Баба нехотя начинает подниматься.

- Ничего, ничего! Лежи, милая. Больна у тебя хозяйка-то?

- Зачем больна? - недовольно отзывается баба, снова принявшая прежнее положение. - Слава Те, Господи!

- Что ж лежишь-то? Нескладно оно, как-то, выходит. Мужик и вдруг бабьим делом занимается: стряпает.

- Ништо ему! Чай, руки-то у него не отвалятся. Свои - не купленые. Пущай потрудится!

- Да ведь срам! Ты бы встала, поработала!

- Пущай ее, ваше высокоблагородие! Баба! - извиняющимся тоном говорит мужик, видимо, в течение всей этой беседы чувствующий себя ужасно сконфуженным.
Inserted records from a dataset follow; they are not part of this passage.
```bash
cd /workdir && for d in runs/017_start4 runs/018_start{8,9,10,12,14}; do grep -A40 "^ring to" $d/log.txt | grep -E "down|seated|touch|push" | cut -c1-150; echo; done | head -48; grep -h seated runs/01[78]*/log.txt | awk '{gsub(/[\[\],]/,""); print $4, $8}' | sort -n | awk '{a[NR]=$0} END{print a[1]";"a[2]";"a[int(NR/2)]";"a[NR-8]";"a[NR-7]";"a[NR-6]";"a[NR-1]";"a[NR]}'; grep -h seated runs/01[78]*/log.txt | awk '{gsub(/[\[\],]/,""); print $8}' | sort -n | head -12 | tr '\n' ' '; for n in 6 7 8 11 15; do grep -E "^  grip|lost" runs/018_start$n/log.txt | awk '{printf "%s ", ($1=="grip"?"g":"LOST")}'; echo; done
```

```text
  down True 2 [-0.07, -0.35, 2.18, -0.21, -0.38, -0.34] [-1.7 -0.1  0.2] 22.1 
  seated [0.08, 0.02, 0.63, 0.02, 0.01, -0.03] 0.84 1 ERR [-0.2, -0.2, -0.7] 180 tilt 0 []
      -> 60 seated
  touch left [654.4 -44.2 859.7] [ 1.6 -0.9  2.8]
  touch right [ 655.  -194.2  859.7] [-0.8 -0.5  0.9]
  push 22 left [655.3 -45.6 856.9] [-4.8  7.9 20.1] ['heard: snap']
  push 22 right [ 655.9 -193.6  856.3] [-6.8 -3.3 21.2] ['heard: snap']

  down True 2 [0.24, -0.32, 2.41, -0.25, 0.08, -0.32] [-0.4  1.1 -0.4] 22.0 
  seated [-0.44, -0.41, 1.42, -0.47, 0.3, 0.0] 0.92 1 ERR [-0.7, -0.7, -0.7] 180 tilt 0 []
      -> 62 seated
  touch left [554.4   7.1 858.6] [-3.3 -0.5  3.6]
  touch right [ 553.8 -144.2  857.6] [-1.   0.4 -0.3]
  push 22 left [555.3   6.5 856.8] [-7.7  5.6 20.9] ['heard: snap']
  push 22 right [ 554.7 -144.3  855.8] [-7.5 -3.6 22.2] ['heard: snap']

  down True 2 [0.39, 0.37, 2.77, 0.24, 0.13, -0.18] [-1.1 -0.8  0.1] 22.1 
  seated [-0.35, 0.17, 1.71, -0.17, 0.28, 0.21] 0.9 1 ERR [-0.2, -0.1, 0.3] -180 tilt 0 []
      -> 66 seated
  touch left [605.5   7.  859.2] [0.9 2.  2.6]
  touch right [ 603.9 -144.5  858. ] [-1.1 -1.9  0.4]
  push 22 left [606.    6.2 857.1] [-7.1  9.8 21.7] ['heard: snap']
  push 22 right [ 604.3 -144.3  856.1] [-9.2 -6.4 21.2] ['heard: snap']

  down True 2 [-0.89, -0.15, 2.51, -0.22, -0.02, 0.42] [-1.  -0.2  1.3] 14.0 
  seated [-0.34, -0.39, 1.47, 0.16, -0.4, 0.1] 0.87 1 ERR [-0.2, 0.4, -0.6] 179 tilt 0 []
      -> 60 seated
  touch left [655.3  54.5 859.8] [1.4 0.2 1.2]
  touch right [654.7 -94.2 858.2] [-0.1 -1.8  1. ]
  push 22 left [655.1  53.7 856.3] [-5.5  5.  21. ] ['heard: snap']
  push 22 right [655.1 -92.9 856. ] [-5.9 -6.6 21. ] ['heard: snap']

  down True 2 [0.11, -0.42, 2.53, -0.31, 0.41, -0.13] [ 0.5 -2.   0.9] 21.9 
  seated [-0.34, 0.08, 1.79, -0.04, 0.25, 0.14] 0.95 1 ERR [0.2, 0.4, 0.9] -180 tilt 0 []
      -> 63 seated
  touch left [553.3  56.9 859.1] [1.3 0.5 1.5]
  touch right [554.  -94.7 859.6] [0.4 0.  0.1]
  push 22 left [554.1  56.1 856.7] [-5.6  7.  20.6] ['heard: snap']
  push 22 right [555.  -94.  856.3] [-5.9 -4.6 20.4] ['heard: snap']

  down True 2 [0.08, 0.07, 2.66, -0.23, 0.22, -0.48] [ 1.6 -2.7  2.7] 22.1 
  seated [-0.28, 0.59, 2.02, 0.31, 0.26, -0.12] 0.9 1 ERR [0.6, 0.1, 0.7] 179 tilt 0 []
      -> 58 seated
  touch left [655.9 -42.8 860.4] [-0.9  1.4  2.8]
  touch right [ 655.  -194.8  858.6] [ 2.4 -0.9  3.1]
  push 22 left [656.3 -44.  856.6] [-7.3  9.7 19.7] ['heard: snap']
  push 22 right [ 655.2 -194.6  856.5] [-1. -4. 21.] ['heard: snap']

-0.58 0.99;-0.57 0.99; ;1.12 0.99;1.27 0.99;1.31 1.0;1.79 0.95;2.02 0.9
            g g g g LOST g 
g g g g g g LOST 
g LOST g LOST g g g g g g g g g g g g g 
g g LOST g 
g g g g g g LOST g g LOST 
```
- Больно мне надоть! Дома поработала, - будет. Дома, в Рассее, работала, да и здесь еще стану работать! Эка невидаль! Может и он мне потрафит. А не желает, кланяться не буду. Меня вон надзиратель к себе в сожительницы зовет. Их, таких-то, много. Взяла, - да к любому пошла!

Баба - костромичка, выговор сильно на "о", говорит необычайно нахально, с каким-то необыкновенно наглым апломбом.

- Но, но! Ты не очень-то! Разговорилась! - робко, видимо, только для соблюдения приличия, осаживает ее поселенец. - Помолчала бы!

- Хочу и говорю. А не ндравится, - хоть сейчас, с полным моим удовольствием! Взяла фартук и пошла. Много вас таких-то безрубашечных! Ищи себе другую, - молчальницу!

- Тфу ты! Веред - баба, - конфузливо улыбается мужик, - прямо веред.

- А веред, - так и сойти веред может. Сказала, - недолго.

- Да будет же тебе. Слова сказать нельзя. Ну, тебя!

- А ты не запряг, так и не нукай! Я тебе не лошадь, да и ты мне не извозчик!

- Тфу, ты!

- Не плюй. Проплюешься. Вот погляжу, как ты плеваться будешь, когда к надзирателю жить пойду...

- Ты какого, матушка, сплава? - обращаюсь я к ней, чтобы прекратить эту нелепую сцену.

- Пятого года*.

_______________

* 95-го. Женщин присылают обыкновенно осенью.

- А за что пришла?

- Пришла-то за что? За что бабы приходят? За мужа.

- Что ж, сразу к этому мужику в сожительницы попала?